Actions of sportswear icon Nike Inc. (NKE -4.47%) sold early Tuesday and remains down 4.1% at 1 p.m. ET after suffering an “equal weight” downgrade from the British banker Barclays this morning.
According to Barclays, Nike stock is no longer heading towards $125, but will instead cap around $110 per share 12 months from now – and that’s the good news.
After all, $110 is at least above the $102 and change that Nike stock is selling for today, implying there could still be up to 7% upside for the stock, which also yields a modest dividend yield of 1, 1%. So that’s about 8% potential profit despite the downgrade.
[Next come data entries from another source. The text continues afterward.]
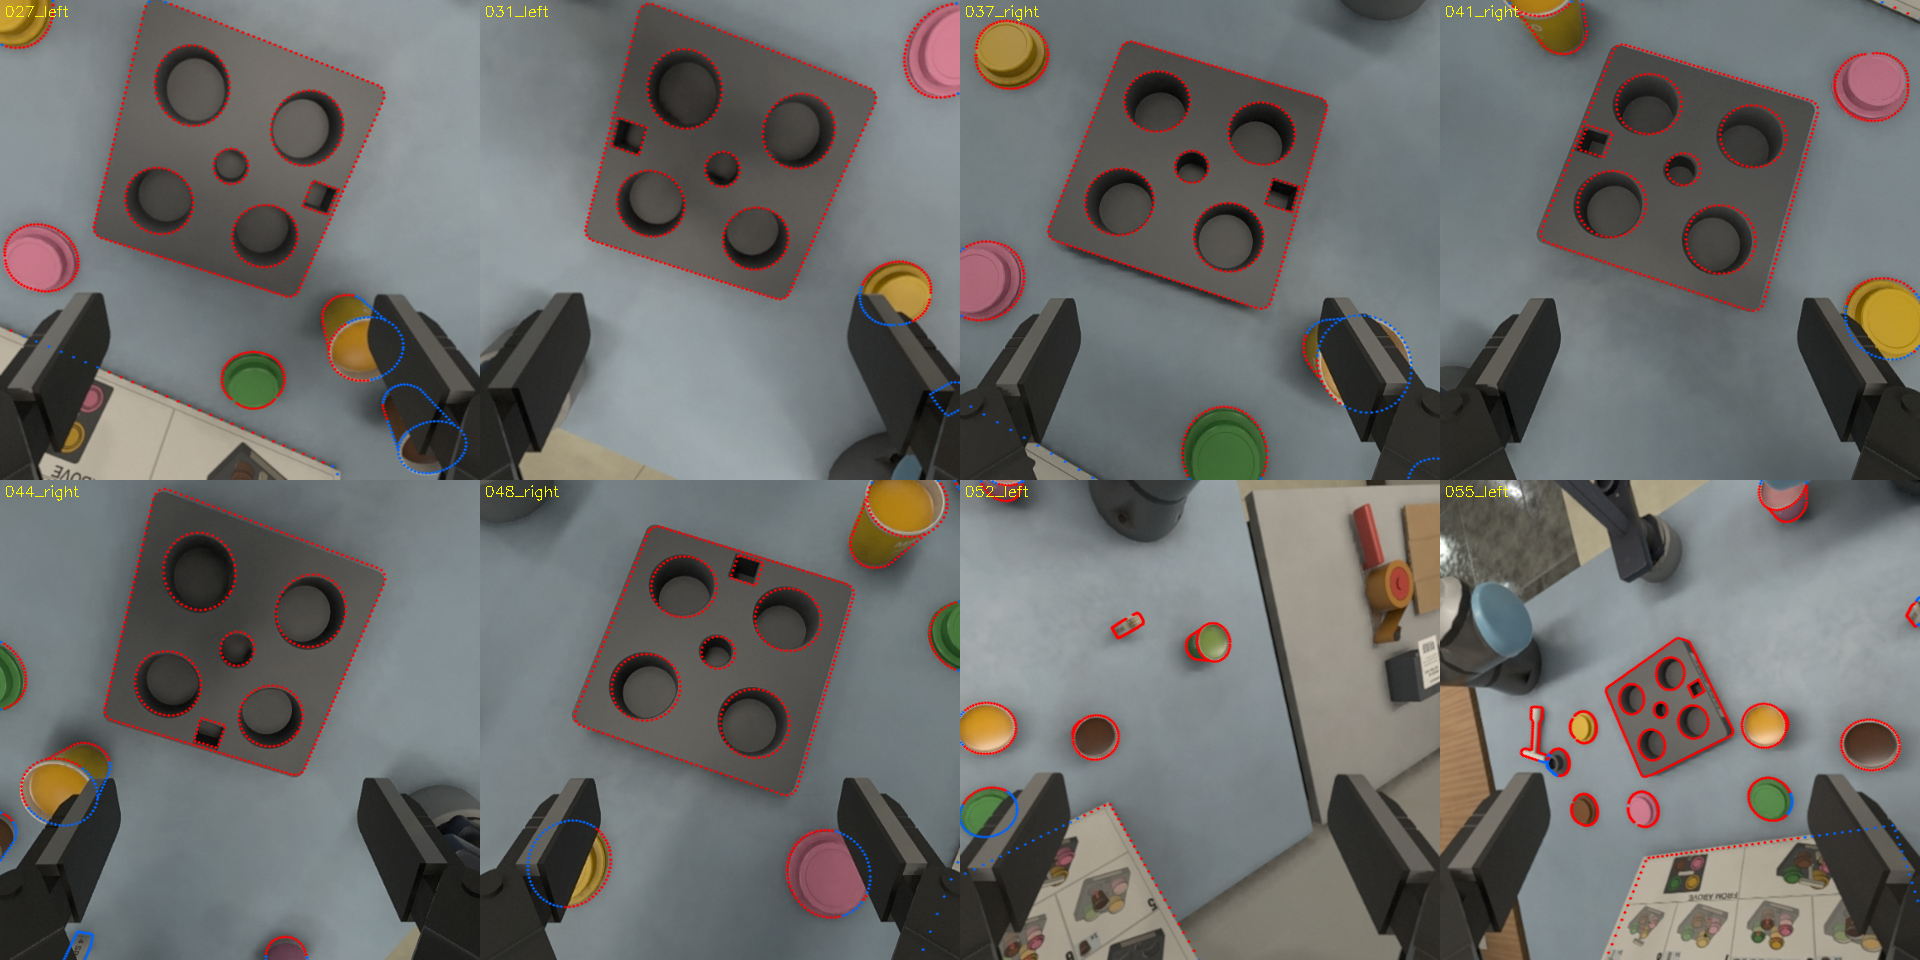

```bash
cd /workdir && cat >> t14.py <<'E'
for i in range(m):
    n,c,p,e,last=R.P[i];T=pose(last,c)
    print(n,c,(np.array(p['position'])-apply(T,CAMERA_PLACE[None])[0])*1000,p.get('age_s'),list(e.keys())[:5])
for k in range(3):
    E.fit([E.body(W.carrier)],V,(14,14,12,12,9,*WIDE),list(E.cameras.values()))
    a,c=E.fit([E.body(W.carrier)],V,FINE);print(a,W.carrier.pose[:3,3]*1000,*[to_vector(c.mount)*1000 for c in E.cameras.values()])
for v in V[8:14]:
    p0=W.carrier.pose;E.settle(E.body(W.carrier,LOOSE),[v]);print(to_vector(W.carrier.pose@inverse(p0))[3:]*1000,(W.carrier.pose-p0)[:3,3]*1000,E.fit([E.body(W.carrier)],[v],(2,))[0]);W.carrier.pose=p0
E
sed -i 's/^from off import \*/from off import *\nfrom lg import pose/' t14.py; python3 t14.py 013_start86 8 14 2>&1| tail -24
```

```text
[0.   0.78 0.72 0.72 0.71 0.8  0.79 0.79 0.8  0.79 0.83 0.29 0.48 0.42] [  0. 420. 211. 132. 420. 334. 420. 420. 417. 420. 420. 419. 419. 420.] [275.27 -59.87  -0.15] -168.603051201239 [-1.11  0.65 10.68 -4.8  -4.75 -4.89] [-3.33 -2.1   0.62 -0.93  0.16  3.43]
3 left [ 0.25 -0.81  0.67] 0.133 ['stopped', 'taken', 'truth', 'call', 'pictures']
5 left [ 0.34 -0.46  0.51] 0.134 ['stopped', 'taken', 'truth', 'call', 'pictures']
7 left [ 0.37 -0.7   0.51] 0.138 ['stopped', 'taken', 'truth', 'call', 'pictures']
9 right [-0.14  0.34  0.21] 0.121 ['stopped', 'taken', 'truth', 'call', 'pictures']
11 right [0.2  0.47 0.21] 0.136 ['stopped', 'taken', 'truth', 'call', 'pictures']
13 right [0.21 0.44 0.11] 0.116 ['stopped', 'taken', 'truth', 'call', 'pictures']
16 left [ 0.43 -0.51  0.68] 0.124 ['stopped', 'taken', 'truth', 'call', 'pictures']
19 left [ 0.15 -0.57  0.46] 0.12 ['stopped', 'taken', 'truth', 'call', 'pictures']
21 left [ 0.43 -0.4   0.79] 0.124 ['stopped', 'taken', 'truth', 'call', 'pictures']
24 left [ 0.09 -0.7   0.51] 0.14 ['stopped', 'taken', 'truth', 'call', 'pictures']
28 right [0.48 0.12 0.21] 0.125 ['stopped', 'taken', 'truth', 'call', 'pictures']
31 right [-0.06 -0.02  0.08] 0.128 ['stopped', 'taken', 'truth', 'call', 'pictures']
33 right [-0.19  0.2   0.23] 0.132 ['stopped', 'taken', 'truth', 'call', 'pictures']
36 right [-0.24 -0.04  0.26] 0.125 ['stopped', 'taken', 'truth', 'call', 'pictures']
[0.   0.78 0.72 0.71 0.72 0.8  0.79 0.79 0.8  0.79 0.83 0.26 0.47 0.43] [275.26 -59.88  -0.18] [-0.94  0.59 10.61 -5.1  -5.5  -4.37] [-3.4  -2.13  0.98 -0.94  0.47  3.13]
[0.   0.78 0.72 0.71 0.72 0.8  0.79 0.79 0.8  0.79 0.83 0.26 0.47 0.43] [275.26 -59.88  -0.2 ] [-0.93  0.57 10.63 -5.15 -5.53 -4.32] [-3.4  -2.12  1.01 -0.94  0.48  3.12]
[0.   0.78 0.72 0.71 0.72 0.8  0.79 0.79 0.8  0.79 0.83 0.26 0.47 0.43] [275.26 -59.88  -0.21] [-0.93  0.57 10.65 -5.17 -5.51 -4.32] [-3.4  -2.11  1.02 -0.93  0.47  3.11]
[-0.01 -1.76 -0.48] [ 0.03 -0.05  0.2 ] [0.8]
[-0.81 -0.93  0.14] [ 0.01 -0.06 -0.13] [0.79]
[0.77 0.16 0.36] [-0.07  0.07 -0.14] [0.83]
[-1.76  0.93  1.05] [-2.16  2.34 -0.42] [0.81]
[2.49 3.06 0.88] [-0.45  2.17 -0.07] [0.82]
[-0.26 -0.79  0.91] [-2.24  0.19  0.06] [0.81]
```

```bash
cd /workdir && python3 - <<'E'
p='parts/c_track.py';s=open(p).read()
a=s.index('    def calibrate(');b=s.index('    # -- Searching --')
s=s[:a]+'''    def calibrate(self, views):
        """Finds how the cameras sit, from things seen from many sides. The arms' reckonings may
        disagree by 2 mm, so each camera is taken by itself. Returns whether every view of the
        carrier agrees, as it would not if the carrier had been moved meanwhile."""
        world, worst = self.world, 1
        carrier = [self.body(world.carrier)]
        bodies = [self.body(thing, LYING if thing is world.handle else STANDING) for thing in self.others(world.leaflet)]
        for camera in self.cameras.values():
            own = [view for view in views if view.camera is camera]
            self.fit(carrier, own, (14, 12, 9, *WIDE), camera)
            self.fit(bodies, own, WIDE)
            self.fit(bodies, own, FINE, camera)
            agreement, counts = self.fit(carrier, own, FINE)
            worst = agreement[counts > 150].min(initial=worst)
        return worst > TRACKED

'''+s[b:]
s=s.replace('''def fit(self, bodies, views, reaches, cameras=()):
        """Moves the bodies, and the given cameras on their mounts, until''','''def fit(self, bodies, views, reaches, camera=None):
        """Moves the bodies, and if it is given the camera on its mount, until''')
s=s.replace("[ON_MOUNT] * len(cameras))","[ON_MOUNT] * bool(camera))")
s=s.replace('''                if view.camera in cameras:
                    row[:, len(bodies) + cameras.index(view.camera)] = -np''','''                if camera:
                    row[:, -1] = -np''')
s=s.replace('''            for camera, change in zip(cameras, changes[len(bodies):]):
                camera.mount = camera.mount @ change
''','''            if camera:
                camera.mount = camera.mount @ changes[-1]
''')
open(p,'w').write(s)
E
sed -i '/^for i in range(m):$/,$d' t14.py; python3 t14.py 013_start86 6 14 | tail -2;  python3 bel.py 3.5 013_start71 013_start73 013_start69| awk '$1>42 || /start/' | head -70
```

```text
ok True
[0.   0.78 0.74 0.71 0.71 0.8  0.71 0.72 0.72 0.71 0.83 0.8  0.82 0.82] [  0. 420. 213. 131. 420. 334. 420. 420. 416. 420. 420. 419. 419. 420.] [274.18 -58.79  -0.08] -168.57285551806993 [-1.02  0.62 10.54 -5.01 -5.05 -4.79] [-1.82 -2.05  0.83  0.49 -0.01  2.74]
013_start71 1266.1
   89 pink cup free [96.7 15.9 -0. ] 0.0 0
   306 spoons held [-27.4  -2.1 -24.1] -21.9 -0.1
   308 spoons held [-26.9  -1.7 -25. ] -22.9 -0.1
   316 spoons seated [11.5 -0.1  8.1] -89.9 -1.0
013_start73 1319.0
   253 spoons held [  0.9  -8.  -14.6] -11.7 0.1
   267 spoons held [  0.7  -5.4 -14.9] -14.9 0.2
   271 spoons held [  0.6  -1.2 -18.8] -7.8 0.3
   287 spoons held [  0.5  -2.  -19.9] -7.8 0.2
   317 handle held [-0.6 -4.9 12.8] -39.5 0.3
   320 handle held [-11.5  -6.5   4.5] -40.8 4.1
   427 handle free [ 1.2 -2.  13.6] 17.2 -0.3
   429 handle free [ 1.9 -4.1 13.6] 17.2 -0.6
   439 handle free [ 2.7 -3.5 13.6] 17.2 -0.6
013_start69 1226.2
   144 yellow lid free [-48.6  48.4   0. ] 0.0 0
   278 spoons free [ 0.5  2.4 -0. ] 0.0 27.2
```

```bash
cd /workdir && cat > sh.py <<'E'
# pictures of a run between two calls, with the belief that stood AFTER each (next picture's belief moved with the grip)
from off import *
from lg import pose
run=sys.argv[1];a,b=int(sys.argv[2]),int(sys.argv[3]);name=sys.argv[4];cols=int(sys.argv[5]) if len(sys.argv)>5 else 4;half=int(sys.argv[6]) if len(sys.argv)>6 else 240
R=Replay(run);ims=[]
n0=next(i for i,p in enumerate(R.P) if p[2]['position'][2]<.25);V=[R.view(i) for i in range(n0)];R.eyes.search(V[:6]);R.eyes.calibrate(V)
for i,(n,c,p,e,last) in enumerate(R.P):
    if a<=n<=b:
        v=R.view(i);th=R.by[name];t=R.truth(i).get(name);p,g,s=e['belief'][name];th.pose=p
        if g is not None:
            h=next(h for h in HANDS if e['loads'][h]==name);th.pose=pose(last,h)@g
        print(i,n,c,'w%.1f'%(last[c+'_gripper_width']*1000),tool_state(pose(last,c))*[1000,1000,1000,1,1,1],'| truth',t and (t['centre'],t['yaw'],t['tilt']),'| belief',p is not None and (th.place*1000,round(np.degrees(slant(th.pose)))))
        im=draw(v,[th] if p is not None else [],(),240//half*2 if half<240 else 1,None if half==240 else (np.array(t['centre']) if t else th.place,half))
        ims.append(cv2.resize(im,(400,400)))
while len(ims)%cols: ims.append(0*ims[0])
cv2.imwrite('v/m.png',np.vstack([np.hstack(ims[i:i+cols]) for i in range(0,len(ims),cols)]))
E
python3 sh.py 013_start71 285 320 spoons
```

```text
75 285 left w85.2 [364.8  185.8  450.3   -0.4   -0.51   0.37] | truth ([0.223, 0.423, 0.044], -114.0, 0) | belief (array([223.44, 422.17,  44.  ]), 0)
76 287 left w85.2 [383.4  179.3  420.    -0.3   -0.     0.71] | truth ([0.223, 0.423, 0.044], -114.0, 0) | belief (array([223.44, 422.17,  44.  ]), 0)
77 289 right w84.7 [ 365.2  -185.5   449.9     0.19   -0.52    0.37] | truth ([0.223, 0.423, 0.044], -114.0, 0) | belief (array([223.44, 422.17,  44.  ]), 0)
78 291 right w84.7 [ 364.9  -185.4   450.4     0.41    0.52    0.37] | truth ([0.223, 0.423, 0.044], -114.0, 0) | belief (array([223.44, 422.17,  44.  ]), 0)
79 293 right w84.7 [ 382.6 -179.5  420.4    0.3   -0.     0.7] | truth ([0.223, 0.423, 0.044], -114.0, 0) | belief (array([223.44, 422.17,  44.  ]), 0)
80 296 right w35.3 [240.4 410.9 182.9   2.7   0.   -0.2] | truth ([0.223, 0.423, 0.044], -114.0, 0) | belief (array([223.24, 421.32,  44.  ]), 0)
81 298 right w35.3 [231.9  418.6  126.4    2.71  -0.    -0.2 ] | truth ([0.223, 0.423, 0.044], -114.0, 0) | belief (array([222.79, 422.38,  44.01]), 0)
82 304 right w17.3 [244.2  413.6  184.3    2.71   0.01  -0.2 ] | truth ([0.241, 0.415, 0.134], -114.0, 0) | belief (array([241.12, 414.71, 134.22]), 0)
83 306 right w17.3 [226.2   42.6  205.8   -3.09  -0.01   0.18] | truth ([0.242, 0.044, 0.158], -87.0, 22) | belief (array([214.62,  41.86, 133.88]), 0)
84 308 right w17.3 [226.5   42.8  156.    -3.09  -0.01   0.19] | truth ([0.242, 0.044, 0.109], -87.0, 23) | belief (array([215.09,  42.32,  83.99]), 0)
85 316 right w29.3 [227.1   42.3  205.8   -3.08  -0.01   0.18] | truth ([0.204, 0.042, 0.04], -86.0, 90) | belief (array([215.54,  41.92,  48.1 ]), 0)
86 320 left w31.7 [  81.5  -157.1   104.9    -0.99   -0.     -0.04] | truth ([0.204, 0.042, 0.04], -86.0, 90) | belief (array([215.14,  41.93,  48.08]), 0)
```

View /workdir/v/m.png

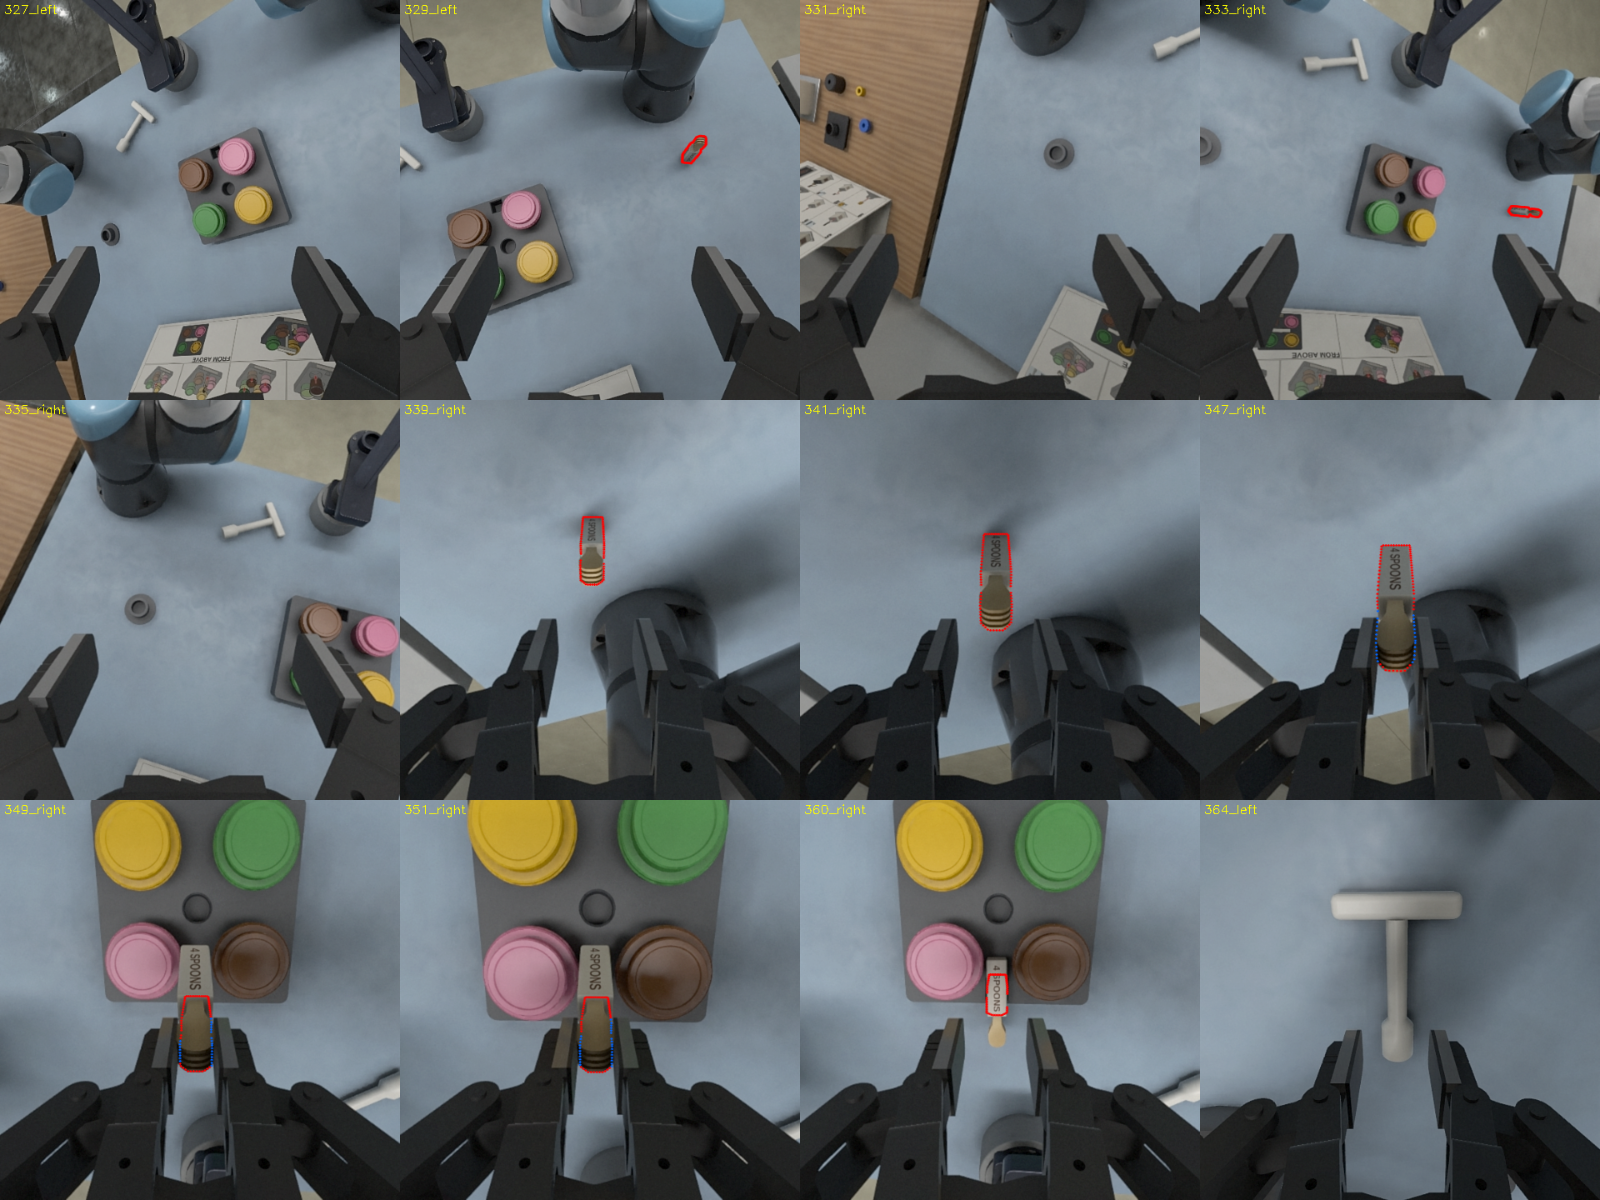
The problem is that the bad news seems to outweigh the good today. And the bad news is, too According to Barclays, there are at least five major interrelated factors working against buying Nike stock at this time. Specifically:
- China’s efforts to contain the spread of the coronavirus continue to keep this market “volatile”. More than that, Barclays actually sees risks increasing in China.
- Meanwhile, here at home, American retailers have too much shoe inventory.
- This oversupply of inventory creates “downside wholesale sector demand risk.”
- Consumer demand could continue to “erode” in the United States and Europe.
- Oh… and to top it off, the American company Nike is fighting against “FX [foreign exchange] headwinds” from Europe where weaker currencies there translate to fewer dollars earned on Nike’s bottom line here.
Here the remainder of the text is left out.